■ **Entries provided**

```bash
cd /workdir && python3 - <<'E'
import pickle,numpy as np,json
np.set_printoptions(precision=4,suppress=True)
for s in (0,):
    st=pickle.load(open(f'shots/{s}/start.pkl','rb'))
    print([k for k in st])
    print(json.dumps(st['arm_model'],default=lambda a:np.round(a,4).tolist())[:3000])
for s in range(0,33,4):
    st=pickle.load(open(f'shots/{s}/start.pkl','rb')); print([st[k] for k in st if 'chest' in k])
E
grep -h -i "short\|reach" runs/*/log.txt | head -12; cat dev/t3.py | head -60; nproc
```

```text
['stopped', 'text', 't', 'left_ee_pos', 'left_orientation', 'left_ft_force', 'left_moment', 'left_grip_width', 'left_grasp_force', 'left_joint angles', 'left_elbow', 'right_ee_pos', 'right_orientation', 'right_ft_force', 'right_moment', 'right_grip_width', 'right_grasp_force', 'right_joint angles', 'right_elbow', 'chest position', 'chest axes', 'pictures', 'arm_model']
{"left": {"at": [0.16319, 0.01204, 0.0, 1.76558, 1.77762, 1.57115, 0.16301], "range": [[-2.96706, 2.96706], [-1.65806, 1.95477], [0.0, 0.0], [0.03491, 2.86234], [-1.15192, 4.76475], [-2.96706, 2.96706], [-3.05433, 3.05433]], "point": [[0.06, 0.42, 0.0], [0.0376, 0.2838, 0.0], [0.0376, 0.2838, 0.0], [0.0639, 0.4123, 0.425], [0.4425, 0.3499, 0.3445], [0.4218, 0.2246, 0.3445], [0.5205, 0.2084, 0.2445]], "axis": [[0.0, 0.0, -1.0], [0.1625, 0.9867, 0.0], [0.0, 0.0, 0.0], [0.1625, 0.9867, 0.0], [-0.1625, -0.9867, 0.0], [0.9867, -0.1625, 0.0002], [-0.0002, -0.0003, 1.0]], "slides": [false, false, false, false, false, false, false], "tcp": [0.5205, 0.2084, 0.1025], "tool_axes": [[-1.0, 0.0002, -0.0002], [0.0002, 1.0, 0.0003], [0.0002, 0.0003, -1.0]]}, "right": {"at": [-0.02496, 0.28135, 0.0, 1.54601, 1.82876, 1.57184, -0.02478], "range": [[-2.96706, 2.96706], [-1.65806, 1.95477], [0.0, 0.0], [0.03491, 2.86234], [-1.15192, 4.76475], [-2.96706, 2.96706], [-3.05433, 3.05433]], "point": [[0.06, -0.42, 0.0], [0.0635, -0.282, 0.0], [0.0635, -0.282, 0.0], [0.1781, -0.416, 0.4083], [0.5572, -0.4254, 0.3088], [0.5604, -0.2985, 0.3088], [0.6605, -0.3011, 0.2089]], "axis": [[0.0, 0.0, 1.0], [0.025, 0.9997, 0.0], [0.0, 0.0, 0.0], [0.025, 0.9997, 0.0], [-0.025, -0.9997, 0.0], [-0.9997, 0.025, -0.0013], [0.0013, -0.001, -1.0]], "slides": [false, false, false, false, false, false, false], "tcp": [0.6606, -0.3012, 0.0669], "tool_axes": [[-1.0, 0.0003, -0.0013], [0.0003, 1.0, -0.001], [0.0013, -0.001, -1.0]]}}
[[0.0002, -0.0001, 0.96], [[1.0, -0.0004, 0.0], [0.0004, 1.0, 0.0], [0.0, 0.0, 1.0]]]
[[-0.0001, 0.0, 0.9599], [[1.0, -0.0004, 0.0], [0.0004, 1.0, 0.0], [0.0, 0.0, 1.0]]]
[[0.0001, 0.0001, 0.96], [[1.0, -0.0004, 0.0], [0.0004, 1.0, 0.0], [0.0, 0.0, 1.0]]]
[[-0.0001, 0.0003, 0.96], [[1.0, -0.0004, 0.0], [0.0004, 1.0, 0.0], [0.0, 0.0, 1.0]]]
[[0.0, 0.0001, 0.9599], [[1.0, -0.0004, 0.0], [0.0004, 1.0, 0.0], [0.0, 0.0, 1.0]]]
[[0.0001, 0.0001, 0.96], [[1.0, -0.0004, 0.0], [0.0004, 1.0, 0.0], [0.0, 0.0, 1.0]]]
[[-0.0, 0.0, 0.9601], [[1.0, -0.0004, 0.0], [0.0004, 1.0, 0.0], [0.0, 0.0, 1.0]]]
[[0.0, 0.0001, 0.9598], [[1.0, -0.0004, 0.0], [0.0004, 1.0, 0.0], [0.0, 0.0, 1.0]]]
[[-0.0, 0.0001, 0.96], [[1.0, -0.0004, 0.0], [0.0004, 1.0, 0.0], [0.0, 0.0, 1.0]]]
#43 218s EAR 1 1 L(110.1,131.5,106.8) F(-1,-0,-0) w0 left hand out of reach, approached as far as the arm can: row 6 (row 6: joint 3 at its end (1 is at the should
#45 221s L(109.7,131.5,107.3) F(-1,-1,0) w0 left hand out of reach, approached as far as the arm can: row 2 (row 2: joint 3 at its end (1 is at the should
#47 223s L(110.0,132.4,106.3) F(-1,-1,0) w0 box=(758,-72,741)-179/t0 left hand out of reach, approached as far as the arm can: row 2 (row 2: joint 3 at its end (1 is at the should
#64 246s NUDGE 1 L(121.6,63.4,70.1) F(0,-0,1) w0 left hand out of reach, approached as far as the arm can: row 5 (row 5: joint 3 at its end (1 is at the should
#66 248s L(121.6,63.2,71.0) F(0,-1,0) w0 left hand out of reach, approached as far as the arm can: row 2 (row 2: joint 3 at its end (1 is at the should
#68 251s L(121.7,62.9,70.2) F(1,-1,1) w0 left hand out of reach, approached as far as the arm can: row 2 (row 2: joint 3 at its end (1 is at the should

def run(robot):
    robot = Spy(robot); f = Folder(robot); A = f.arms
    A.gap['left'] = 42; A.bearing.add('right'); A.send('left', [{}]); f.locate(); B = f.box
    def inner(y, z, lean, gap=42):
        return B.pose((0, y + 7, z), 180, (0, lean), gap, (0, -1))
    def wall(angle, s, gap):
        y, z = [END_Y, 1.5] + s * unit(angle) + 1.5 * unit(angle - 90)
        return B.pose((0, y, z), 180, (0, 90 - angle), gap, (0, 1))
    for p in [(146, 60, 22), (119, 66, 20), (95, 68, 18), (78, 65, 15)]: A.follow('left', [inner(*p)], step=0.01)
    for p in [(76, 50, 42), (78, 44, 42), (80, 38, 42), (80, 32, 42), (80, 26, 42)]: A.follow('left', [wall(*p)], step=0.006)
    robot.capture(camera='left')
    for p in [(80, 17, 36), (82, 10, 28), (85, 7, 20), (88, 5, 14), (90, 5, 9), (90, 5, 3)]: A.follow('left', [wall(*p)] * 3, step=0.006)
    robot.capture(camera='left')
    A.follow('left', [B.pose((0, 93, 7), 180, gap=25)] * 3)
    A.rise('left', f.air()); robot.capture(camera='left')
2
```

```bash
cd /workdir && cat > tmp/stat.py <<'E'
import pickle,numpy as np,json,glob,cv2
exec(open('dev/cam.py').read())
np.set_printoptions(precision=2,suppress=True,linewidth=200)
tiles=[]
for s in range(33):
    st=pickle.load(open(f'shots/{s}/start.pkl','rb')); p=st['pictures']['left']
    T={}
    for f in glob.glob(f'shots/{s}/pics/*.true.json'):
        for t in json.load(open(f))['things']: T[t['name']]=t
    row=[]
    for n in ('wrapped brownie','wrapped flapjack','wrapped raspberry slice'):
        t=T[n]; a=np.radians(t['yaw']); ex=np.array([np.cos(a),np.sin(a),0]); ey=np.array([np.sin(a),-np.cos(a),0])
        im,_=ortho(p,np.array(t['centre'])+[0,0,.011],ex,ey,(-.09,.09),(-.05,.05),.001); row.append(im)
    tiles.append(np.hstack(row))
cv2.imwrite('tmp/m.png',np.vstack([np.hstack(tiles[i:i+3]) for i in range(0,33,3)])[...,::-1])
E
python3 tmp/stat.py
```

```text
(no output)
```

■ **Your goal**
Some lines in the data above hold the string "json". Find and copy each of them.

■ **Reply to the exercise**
import pickle,numpy as np,json
    print(json.dumps(st['arm_model'],default=lambda a:np.round(a,4).tolist())[:3000])
import pickle,numpy as np,json,glob,cv2
    for f in glob.glob(f'shots/{s}/pics/*.true.json'):
        for t in json.load(open(f))['things']: T[t['name']]=t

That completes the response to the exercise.